Para a Art Traço, foram R$ 223.804,69 empenhados e R$ 218.092,19 pagos até 9 de julho; R$ 968.313,66 foram destinados à Think (R$ 667.030,65 pagos) até 17 de julho; R$ 1.256.054,32 para a Novo Engenho (R$ 704.045,94 pagos); e R$ 1.081.179,69 empenhados à Comuniart (R$ 1.045.741,09 pagos)
A distribuição dos recursos, até aqui, também varia de agência para agência. Desde 19 de março, houve empresas que geriram uma dezena de contratos, perfazendo menos de R$ 300 mil no total. Já outras, acumulam mais de 40 empenhos, superando R$ 2 milhões de verba pública.
Na segunda busca, sem o ponto final, aparecem 2 contratos com a mesma empresa que seguem a regra dos anteriores (Agilitá). No 12º aditamento, representa sozinho R$ 5,94 milhões (mesmo valor do 11º). No total, foram R$ 1.976.216,18 empenhados até 7 de agosto e R$ 1.534.893,86 pagos à agência.
Logo após 19 de março, o portal da transparência começou a listar diferentes PIs (pedido de inserção) de mídia referente à Covid-19. Desta forma, contagem da reportagem até lançamentos de 8 de agosto identificou mais de 70 PIs entre as agências contratadas.
Dados incompletos e Governo mudo sobre os gastos
O valor gasto com cada uma, porém, não foi divulgado. Em todos os casos, são divulgadas as informações do programa de trabalho (identificado por código numérico) e o dado “Sem PI – SEGOV – Covid-19”.
Ao se clicar em todos os informes do tipo, o sistema fornece a mensagem “Atenção! Ocorreu um erro na consulta do empenho selecionado”.
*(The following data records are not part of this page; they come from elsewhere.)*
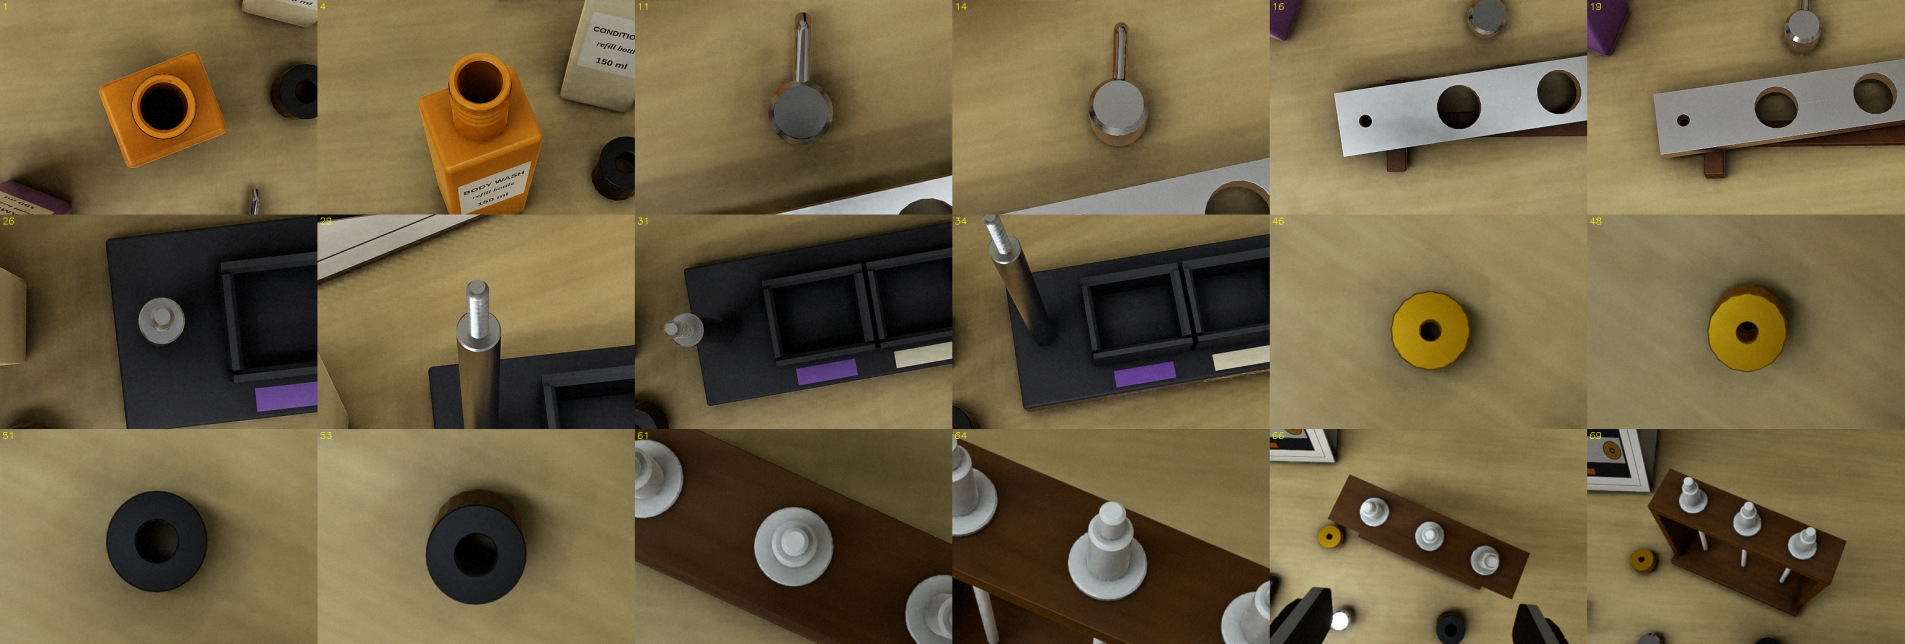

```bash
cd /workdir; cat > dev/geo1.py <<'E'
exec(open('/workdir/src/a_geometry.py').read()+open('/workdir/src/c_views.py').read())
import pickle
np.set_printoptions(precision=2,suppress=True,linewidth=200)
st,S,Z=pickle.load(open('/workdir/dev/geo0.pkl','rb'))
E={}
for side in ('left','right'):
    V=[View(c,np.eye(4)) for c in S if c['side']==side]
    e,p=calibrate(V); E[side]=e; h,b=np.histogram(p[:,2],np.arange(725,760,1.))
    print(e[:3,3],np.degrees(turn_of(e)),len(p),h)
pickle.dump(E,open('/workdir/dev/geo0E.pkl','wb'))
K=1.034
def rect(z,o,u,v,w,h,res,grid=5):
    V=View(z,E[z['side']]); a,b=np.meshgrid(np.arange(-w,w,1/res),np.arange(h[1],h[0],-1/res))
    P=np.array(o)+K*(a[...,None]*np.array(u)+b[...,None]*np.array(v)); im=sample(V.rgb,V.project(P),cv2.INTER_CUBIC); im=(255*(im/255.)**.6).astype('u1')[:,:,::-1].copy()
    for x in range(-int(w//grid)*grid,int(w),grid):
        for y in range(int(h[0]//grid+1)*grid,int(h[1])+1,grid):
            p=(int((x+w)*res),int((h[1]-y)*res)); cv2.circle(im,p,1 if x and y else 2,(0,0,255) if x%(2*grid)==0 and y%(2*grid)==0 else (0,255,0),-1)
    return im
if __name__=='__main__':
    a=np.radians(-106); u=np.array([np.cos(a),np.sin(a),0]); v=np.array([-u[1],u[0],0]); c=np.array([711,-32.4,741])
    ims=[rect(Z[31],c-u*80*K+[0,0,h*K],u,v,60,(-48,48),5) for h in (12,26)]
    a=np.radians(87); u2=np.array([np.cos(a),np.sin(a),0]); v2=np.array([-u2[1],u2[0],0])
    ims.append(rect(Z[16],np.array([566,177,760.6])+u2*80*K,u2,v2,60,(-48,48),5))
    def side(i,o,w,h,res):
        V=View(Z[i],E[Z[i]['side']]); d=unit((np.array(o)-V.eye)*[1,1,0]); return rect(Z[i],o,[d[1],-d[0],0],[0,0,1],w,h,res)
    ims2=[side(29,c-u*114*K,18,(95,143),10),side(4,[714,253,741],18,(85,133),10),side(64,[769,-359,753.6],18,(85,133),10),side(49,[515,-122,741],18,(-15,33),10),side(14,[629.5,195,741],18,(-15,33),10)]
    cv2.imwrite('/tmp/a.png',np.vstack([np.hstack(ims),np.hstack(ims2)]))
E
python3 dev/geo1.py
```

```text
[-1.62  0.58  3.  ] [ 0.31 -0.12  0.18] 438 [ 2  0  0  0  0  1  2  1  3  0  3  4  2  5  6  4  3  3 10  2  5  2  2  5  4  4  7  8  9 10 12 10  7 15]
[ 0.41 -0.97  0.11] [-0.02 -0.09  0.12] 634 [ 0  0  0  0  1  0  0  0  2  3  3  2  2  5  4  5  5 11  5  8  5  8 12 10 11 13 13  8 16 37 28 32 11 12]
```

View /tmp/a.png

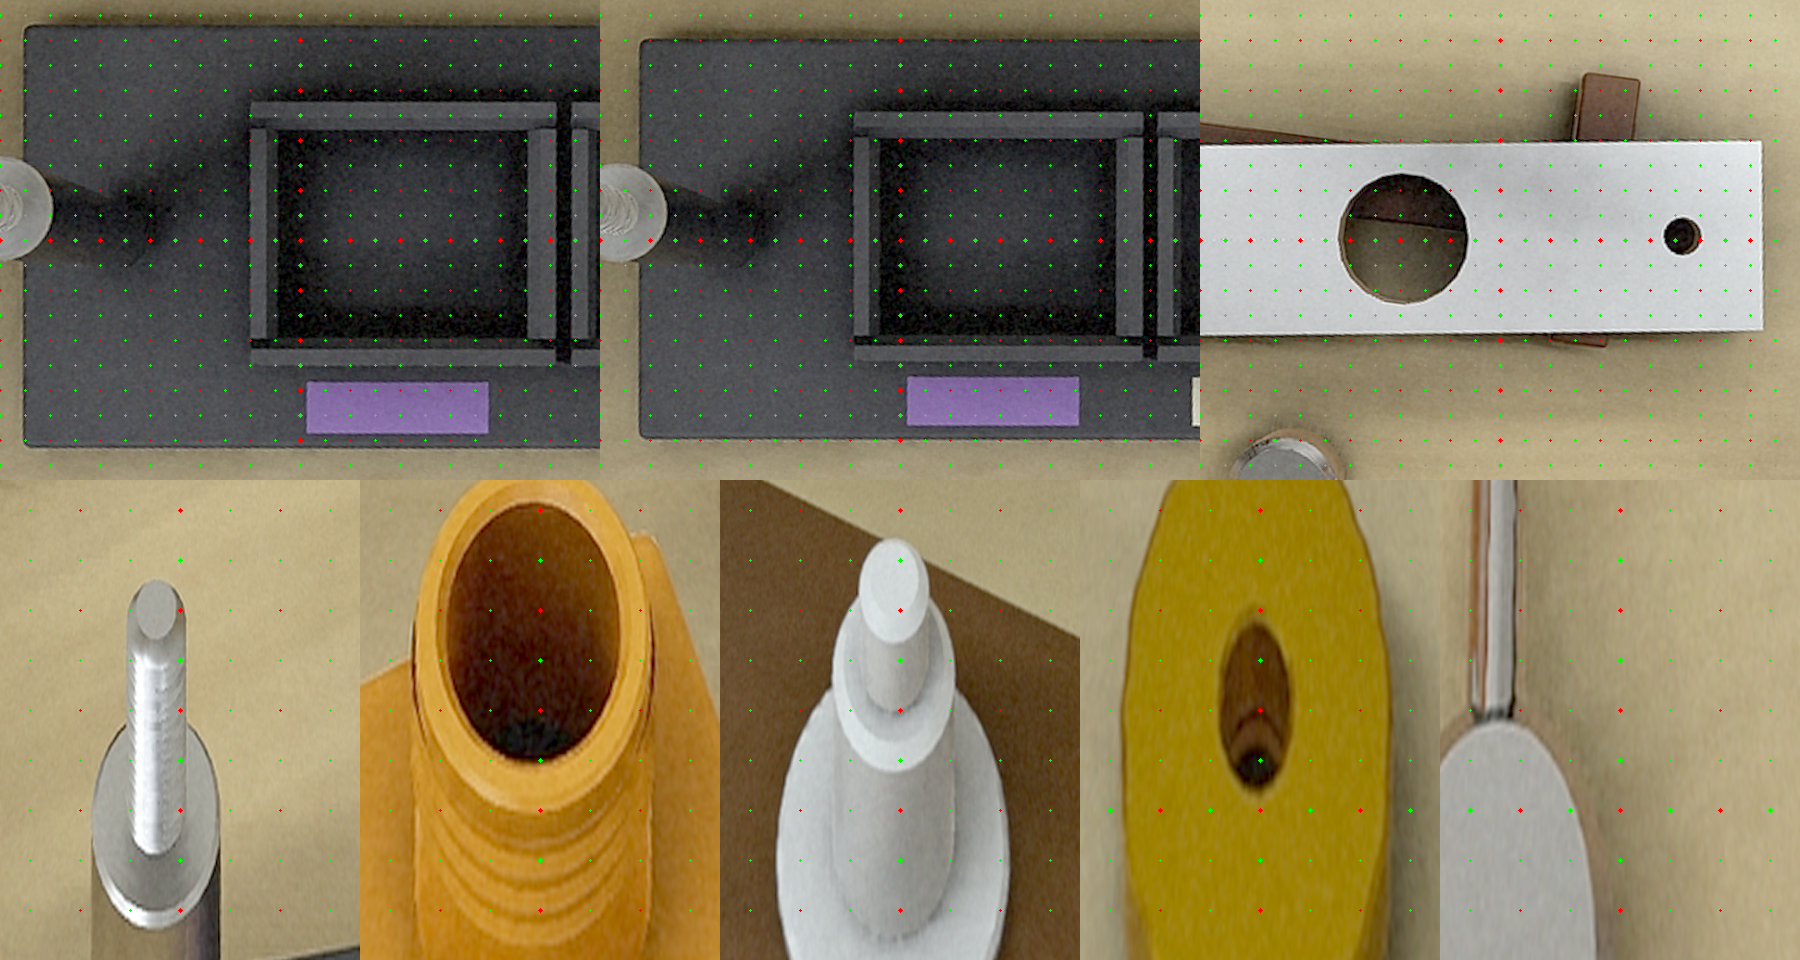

No portal exclusivo para despesas com Covid-19, não foram relacionados nas pesquisas sobre “Despesas” ou “Compras” gastos com itens como publicidade, propaganda, mídia ou campanha. Nem mesmo a pesquisa a partir do CNPJ das agências contratadas pela Segov ofereceu algum retorno no endereço.
Para chegar às informações, deve-se clicar na luta no canto superior esquerdo da tela (“Smart search”) e digitar “Serviços de publicidade e propaganda“.
O Jornal Midiamax solicitou ao Governo ido Estado em 20 de agosto informações sobre como ver os detalhes das despesas com publicidade do coronavírus que não estão no Portal da Transparência.
A reportagem também havia questionado oficialmente quais os valores das campanhas solicitadas entre 19 de março e 8 de agosto com dinheiro da covid-19. No entanto, nos dois casos, aguardava resposta para informar aos leitores até a veiculação desta reportagem.